Unter dem Gesichtspunkt des § 37 Abs. 1 FrG macht der Beschwerdeführer geltend, dass er einer legalen Beschäftigung nachgehe und einen festen Wohnsitz habe. Er sei in Österreich integriert, sodass die Ausweisung einen erheblichen Eingriff in sein Privatleben darstelle. Daran ist richtig, dass entgegen der Ansicht der belangten Behörde - schon im Hinblick auf den knapp zweieinhalbjährigen inländischen Aufenthalt des Beschwerdeführers -

ein mit der Ausweisung verbundener Eingriff in sein Privatleben nicht schlechterdings verneint werden kann. Es wäre daher eine Interessenabwägung nach § 37 Abs. 1 FrG durchzuführen gewesen. Dass eine solche unterblieben ist, vermag den Beschwerdeführer jedoch nicht in Rechten zu verletzen: Durch seine unter Umgehung der Grenzkontrolle erfolgte Einreise und seinen unrechtmäßigen Aufenthalt hat er nämlich das aus der Sicht des Schutzes und der Aufrechterhaltung der öffentlichen Ordnung (Art. 8 Abs. 2 EMRK) einen hohen Stellenwert aufweisende öffentliche Interesse an der Einhaltung der die Einreise und den Aufenthalt von Fremden regelnden Vorschriften (vgl. etwa das hg. Erkenntnis vom 18. Dezember 1998, Zl. 98/21/0302) gravierend beeinträchtigt. Demgegenüber müssen die geltend gemachten persönlichen Anknüpfungspunkte des Beschwerdeführers zu Österreich zurücktreten, zumal sie auch in Verbindung mit der Dauer seines inländischen Aufenthaltes keine nachhaltige Integration bewirken können. Soweit der Beschwerdeführer überdies auf die Ermordung seiner Eltern und auf die Verschleppung seiner Schwester im Heimatland verweist, sodass er dort keine weiteren Familienangehörigen mehr habe, ist ihm zu entgegnen, dass durch § 37 FrG nur das in Österreich geführte Privat- und Familienleben geschützt wird (vgl. das hg. Erkenntnis vom 1. Juni 1999, Zl. 98/18/0374).
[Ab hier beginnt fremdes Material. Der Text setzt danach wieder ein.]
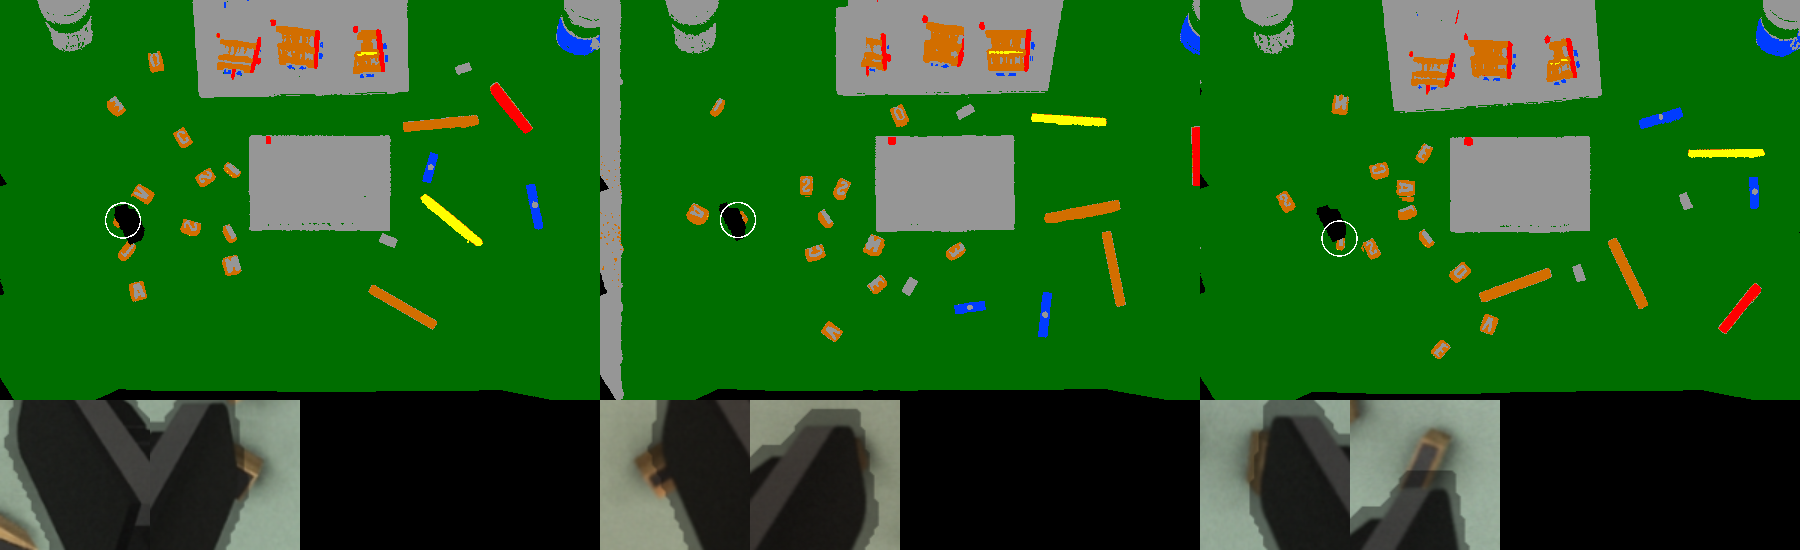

Wie die Beschwerde zutreffend anmerkt, besteht "keinerlei Rechtspflicht" zur Verhängung einer Ausweisung. Die vom Beschwerdeführer zu seinen Gunsten ins Treffen geführten Umstände - es sind dies diejenigen, die eben im Zusammenhang mit der Abwägung nach § 37 Abs. 1 FrG behandelt worden sind - sind jedoch nicht dergestalt, dass die belangte Behörde von dem ihr durch § 33 Abs. 1 FrG eingeräumten Ermessen im Sinn einer Abstandnahme von der Ausweisung Gebrauch zu machen gehabt hätte.

Als Rechtswidrigkeit infolge Verletzung von Verfahrensvorschriften macht der Beschwerdeführer im Ergebnis Ermittlungsdefizite bezüglich seiner Fluchtgründe, bezüglich des Asylverfahrens und bezüglich seiner Lebenssituation im Inland (insoweit verweist er auf die ihm zur Bestreitung des Lebensunterhaltes zur Verfügung stehenden Mittel und auf seinen ordentlichen Wohnsitz) geltend. Nach dem Vorgesagten kommt diesen Umständen indes keine Relevanz zu.

Die Beschwerde war daher gemäß § 42 Abs. 1 VwGG als unbegründet abzuweisen.

Der Spruch über den Aufwandersatz gründet sich auf die §§ 47 VwGG iVm der Verordnung BGBl. Nr. 416/1994.